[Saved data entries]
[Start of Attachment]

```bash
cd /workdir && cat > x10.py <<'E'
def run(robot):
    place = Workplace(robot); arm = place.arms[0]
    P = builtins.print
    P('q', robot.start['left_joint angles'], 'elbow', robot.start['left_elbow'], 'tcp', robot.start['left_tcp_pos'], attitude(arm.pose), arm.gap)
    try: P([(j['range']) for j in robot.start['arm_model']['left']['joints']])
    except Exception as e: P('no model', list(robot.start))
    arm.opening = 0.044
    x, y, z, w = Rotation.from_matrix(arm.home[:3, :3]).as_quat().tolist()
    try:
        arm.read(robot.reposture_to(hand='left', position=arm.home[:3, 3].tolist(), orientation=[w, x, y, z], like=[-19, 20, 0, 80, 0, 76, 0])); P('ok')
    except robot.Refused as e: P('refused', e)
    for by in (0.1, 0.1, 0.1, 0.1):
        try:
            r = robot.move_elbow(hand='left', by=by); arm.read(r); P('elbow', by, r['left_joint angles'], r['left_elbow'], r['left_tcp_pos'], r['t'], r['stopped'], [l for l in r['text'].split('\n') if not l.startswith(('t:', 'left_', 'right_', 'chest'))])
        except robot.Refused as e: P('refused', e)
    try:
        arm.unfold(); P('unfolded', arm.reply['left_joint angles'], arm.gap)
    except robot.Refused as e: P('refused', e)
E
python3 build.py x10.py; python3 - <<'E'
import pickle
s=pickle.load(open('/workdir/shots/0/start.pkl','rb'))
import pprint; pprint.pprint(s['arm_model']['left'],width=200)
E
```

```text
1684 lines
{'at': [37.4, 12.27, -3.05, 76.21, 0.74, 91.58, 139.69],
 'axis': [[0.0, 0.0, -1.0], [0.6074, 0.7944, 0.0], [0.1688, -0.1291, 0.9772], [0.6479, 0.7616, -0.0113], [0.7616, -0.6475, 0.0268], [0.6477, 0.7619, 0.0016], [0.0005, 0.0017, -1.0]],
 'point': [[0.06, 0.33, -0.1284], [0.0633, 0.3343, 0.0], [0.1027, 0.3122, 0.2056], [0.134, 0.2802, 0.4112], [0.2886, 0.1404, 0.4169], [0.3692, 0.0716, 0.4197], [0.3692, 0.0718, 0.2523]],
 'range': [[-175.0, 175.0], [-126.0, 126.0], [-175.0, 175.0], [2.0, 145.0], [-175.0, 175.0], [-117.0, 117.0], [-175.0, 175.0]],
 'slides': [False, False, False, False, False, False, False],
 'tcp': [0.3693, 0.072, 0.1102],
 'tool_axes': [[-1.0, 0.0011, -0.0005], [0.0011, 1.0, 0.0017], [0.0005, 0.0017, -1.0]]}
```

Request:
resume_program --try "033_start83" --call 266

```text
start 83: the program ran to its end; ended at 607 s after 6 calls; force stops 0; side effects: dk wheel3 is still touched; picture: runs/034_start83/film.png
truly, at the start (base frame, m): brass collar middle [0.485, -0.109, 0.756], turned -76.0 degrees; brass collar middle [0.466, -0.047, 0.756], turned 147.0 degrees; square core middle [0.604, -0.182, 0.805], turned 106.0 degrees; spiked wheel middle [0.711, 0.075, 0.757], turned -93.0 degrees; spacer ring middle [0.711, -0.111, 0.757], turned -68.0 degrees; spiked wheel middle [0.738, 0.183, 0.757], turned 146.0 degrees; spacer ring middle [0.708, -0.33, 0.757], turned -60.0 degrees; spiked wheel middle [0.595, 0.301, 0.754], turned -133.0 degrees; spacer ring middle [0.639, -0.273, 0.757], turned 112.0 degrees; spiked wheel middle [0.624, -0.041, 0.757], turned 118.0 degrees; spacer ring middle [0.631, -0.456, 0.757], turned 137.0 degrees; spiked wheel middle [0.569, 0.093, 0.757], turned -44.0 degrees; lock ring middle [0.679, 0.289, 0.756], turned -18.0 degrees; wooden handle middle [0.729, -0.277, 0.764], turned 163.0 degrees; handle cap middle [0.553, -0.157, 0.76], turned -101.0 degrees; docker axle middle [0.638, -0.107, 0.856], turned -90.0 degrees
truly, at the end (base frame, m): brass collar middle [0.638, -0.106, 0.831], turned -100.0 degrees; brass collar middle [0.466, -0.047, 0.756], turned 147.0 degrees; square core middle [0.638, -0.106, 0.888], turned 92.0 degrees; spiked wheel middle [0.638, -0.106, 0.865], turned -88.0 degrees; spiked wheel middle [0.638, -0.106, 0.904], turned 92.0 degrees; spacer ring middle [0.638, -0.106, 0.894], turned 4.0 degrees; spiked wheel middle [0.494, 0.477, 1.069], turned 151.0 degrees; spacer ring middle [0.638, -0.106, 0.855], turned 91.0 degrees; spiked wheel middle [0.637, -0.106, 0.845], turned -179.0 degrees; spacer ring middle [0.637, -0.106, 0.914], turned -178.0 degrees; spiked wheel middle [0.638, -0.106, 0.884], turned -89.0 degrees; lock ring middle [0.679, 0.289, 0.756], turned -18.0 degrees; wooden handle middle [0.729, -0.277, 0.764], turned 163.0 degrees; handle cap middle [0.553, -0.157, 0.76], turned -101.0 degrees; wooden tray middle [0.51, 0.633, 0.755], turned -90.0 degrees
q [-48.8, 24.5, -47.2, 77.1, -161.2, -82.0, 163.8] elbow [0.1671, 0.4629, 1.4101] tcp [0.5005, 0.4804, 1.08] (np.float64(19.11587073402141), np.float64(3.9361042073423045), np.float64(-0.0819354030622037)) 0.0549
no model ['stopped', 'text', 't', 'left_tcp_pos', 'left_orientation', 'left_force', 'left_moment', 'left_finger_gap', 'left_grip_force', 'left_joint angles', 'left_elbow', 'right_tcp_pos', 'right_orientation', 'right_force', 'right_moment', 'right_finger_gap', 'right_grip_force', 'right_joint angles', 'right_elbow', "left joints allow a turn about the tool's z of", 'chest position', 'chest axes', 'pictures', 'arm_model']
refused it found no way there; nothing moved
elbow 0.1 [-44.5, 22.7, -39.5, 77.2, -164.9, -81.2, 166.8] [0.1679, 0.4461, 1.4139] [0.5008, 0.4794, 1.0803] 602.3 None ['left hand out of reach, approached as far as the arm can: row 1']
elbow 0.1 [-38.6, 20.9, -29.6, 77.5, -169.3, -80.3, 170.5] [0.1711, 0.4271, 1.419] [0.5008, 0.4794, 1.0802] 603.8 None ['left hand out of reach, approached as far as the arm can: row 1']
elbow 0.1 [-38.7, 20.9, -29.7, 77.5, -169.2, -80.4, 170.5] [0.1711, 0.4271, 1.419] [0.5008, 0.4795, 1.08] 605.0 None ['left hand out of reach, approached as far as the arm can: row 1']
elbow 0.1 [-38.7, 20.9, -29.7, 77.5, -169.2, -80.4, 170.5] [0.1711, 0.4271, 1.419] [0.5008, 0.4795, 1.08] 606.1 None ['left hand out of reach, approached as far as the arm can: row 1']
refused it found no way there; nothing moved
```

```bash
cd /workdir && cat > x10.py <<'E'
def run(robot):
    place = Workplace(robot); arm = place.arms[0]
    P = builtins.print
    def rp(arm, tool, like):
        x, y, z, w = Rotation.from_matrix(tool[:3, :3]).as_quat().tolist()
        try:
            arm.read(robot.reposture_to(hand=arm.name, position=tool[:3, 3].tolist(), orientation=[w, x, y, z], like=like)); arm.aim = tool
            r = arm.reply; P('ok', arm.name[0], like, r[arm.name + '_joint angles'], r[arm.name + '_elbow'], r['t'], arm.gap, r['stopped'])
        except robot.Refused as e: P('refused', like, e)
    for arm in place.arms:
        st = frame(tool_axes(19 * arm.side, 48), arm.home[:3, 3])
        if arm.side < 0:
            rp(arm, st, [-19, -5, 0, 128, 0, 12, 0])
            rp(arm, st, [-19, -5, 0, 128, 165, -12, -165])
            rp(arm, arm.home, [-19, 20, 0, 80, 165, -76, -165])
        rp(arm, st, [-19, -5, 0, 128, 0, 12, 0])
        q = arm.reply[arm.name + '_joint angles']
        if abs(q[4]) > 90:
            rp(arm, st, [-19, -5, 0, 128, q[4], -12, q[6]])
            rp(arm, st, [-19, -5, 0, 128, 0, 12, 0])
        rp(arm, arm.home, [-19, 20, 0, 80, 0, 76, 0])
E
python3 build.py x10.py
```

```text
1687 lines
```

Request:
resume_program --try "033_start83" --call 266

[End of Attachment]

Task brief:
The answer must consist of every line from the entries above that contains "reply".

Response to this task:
        arm.unfold(); P('unfolded', arm.reply['left_joint angles'], arm.gap)
            r = arm.reply; P('ok', arm.name[0], like, r[arm.name + '_joint angles'], r[arm.name + '_elbow'], r['t'], arm.gap, r['stopped'])
        q = arm.reply[arm.name + '_joint angles']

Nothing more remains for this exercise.